Following Sikorski at the podium was Rick Frederic, science coordinator with the Kenai Peninsula Borough School District. As a former science teacher at Nikiski Middle-Senior High School, Frederic has seen firsthand the positive impact the program has on area youth. He said Caring for the Kenai is successful because it challenges students to creatively solve problems they might not otherwise worry about.
"Students will rise to the challenge if we present them with the incentive," Frederic said.
That incentive comes in the form of cash prizes doled out each year to 12 finalists from area high schools whose CFK projects come closest to answering the question, "What can I do, invent or create to better care for the environment on the Kenai Peninsula, or to improve the area's preparedness for a natural disaster?"
Over the years, students' answers to that question have varied widely, from new twists on recycling programs to last year's winning idea for a decommissioned oil platform that creates energy by utilizing tidal and wind generators.

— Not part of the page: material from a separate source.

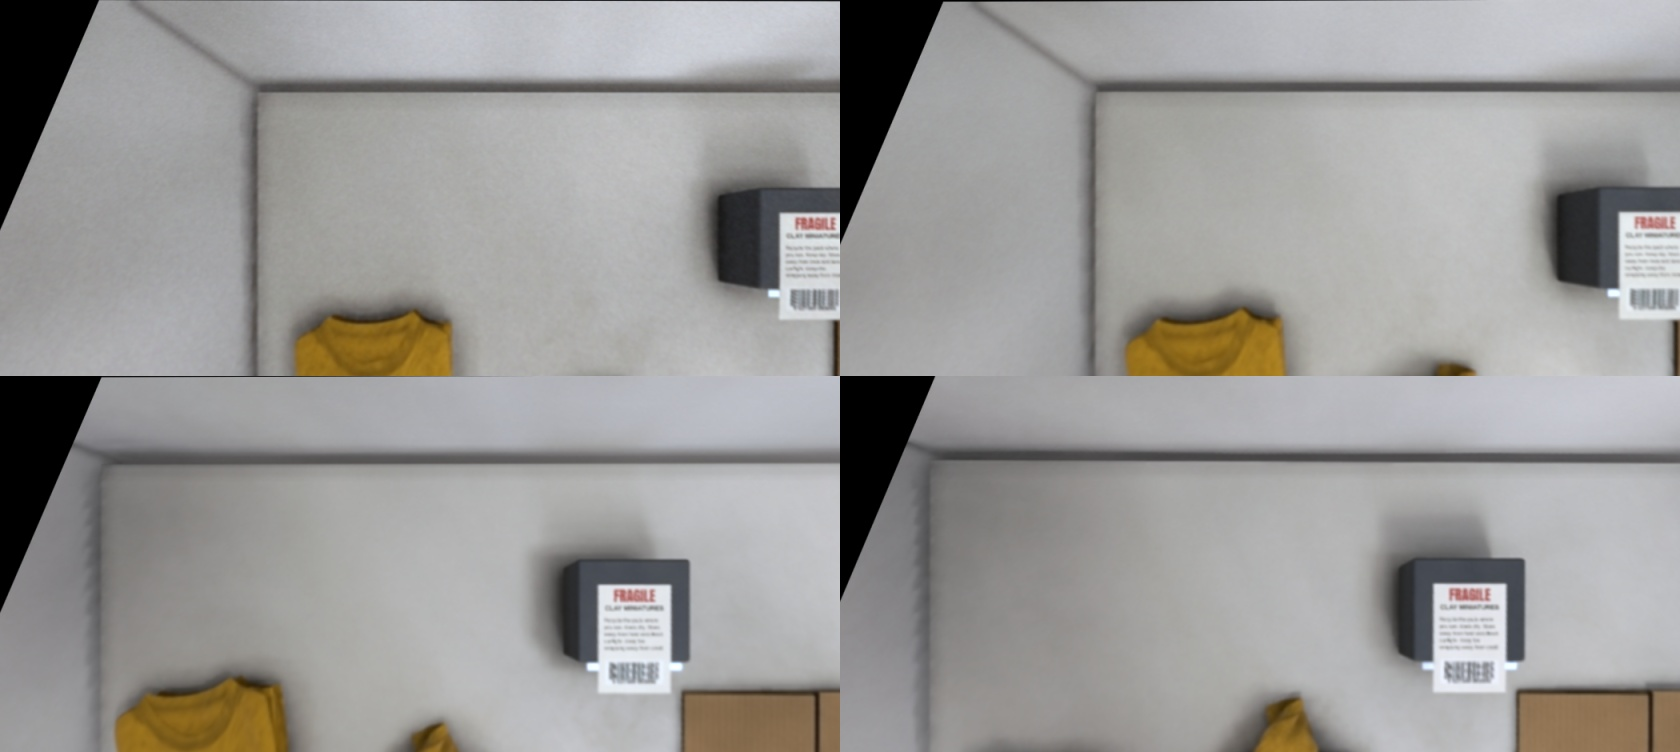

That idea, which came from Frederic's own daughter, Kristen, earned a cash award of $1,500. In addition to the prizes given to finalists, Sikorski told the chamber that more than $10,000 also is given to school science programs for participating in the program, something that can come in mighty handy in an era of tight budgets and education cuts.
"Talk to any teacher, that helps to buy a lot of things," Sikorski said.
Although the support of local industry helps foot the bill for much of the program, Sikorski said there always is the opportunity for any business or individual to make a contribution whether financial or in-kind to help support it in the future.
"We all need to work together," he said.
According to Rick Frederic, the idea behind the whole project is to keep the entire community working together to ensure that great ideas continue to spring from the minds of the peninsula's next generation.
"It is truly a community process."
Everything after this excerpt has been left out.